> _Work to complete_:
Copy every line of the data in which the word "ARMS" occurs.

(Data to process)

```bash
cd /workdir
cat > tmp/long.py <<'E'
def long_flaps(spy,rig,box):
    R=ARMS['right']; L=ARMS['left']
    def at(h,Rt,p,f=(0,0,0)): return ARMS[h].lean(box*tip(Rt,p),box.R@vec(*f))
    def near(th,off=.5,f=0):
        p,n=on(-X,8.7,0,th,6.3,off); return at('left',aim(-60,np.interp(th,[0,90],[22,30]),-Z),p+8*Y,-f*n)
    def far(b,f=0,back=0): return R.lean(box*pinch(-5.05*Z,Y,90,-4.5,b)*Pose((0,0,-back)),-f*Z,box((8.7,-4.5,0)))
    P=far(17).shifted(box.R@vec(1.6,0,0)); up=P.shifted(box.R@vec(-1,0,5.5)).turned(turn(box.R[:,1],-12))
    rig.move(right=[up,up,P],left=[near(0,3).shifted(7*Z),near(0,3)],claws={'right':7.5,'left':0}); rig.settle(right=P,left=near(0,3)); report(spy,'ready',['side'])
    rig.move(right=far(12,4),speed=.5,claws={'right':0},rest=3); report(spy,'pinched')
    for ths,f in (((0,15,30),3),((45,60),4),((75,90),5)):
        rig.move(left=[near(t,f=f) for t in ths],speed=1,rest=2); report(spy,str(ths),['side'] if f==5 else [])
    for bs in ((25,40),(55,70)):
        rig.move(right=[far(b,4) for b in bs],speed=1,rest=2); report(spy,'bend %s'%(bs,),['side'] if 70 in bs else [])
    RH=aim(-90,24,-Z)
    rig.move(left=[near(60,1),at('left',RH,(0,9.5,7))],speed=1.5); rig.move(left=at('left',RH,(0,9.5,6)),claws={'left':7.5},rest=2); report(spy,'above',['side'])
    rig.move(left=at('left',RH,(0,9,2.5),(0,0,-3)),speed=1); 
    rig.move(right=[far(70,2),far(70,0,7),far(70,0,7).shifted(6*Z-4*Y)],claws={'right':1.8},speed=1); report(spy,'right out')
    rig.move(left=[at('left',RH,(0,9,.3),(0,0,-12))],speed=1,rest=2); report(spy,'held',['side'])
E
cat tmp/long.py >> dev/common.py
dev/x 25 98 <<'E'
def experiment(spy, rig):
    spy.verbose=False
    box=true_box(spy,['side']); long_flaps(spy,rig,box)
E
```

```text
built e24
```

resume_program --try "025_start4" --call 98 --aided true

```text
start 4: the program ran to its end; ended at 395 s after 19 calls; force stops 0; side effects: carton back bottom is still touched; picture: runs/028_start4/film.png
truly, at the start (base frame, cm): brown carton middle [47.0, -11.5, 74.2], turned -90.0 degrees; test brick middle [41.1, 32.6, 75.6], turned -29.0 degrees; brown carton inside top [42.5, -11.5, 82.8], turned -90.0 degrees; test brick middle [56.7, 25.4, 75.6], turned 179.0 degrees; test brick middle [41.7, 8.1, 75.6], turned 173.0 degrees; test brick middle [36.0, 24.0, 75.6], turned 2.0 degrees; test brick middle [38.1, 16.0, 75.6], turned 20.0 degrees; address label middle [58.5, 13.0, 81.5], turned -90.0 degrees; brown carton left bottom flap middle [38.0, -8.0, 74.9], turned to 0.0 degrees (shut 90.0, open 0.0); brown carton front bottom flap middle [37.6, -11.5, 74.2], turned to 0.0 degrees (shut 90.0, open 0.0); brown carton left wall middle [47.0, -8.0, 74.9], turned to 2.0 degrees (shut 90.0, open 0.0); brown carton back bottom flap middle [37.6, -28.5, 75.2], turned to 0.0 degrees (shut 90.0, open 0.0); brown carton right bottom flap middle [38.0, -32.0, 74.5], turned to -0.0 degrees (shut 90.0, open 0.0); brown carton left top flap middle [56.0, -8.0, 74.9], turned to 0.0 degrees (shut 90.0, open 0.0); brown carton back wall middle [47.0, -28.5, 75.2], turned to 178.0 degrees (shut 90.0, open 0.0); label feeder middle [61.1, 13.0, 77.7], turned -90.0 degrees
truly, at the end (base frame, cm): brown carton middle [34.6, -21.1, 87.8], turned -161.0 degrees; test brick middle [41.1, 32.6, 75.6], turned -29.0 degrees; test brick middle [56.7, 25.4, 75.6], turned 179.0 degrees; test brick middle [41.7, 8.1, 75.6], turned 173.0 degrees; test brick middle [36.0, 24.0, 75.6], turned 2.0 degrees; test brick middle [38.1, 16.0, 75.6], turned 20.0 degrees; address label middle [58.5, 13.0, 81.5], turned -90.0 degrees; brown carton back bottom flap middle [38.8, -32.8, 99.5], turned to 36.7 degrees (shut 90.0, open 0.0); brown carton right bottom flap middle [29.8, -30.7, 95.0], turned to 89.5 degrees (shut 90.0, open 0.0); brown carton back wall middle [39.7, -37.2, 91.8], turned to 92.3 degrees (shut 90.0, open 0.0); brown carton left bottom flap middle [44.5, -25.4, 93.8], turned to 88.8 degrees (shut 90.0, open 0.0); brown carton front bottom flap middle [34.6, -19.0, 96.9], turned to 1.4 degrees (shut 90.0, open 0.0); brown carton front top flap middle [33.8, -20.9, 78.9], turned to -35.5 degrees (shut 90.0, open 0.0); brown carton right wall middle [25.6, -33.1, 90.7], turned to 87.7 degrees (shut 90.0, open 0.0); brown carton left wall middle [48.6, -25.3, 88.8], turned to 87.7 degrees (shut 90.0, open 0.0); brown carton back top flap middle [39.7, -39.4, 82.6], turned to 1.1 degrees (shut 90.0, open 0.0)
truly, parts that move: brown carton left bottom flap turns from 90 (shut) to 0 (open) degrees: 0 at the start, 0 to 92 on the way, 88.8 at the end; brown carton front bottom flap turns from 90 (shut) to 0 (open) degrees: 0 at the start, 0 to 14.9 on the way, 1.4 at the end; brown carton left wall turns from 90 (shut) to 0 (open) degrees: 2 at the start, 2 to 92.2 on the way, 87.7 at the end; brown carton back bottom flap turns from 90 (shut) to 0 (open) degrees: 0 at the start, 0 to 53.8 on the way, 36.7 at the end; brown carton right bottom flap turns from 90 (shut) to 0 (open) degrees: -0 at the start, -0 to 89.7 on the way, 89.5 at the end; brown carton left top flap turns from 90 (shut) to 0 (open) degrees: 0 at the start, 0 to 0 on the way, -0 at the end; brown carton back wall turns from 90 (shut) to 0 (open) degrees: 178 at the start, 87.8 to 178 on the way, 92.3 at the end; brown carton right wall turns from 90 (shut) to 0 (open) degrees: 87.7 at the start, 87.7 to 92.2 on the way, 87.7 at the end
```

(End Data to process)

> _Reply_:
    R=ARMS['right']; L=ARMS['left']
    def at(h,Rt,p,f=(0,0,0)): return ARMS[h].lean(box*tip(Rt,p),box.R@vec(*f))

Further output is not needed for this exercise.